[PATCH] D125248: [instcombine] Propagate freeze back to def

Nikita Popov via Phabricator via llvm-commits llvm-commits at lists.llvm.org
Tue May 10 07:45:35 PDT 2022


nikic added a comment.

In D125248#3502172 <https://reviews.llvm.org/D125248#3502172>, @mtrofin wrote:

> In D125248#3501979 <https://reviews.llvm.org/D125248#3501979>, @nikic wrote:
>
>> In D125248#3501917 <https://reviews.llvm.org/D125248#3501917>, @mtrofin wrote:
>>
>>> In D125248#3501446 <https://reviews.llvm.org/D125248#3501446>, @nikic wrote:
>>>
>>>> I don't think this is the right place to do this. You should either:
>>>>
>>>> 1. Remove the one-use restriction on this fold, and replace other uses with the frozen variant as well. This is on the premise that pushing freeze higher is more worthwhile than having some un-frozen uses.
>>>>
>>>> 2. Adjust the freezeDominatedUses() fold to freeze not only dominated uses. Basically canonicalize %x to freeze %x. This is on the premise that allowing more exploitation of value identity is more worthwhile than having un-frozen uses.
>>>
>>> I think in either case the `freeze %s` def needs to dominate its uses.
>>
>> Sure -- to be clear, the suggestion for the second approach is to move the freeze up so that it does dominate all uses and allows all of them to be replaced. This is basically what you're doing here, with the crucial difference that it happens for all freeze instructions, not just the ones produced by this particular transform.
>>
>> There is a tradeoff here between leaving some uses to not use freeze (and possibly allowing additional optimizations for them, as freeze is usually an optimization-blocker) and allowing folds based on value-identity (which benefit from all uses being freeze(%x), not %x).
>>
>> With that in mind, I would probably lean toward dropping the one-use check on this fold as a starting point -- it's more conservative, but should still cover your motivating case.
>
> Ah, yes, dropping the one-use check makes sense. Waiting to see if the others had any concerns with that, otherwise sgtm.
>
> Here's also the shrunk down example showing the larger picture (it's as much shrinking I could do off binilearKernel in that benchmark):
> https://gist.github.com/mtrofin/19ccc1c0fc2da8689422837ad442896c
>
> (Just comment in/out the 2 options)
>
> basically instcombine moves the freeze from cmp.fr up to div, but stops there. then gvn can't unify idx1 and 2 and then we end up with a select when we do simplifycfg. In the larger picture that's a bit more than just a select, the whole `if.else` block survives (with the subset of the instructions that couldn't be folded) and that redundant computation then causes the regression.
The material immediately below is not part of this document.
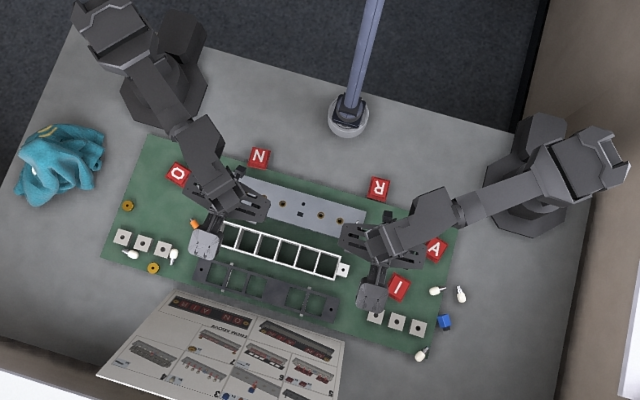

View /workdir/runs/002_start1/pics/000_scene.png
Thanks, I understand your case now. I also ran into another related one while working on CHR:

  define i1 @test(i32 %x) {
    %and1 = and i32 %x, 4
    %cmp1 = icmp ne i32 %and1, 0
    %x.fr = freeze i32 %x
    %and2 = and i32 %x.fr, 11
    %cmp2 = icmp eq i32 %and2, 11
    %and = and i1 %cmp1, %cmp2
    ret i1 %and
  }

Dropping the one-use limitation from the "push freeze upwards" fold would not help this case, as the freeze cannot be pushed any further. To cover this case, we do need to extend the freezeDominatedUses() transform.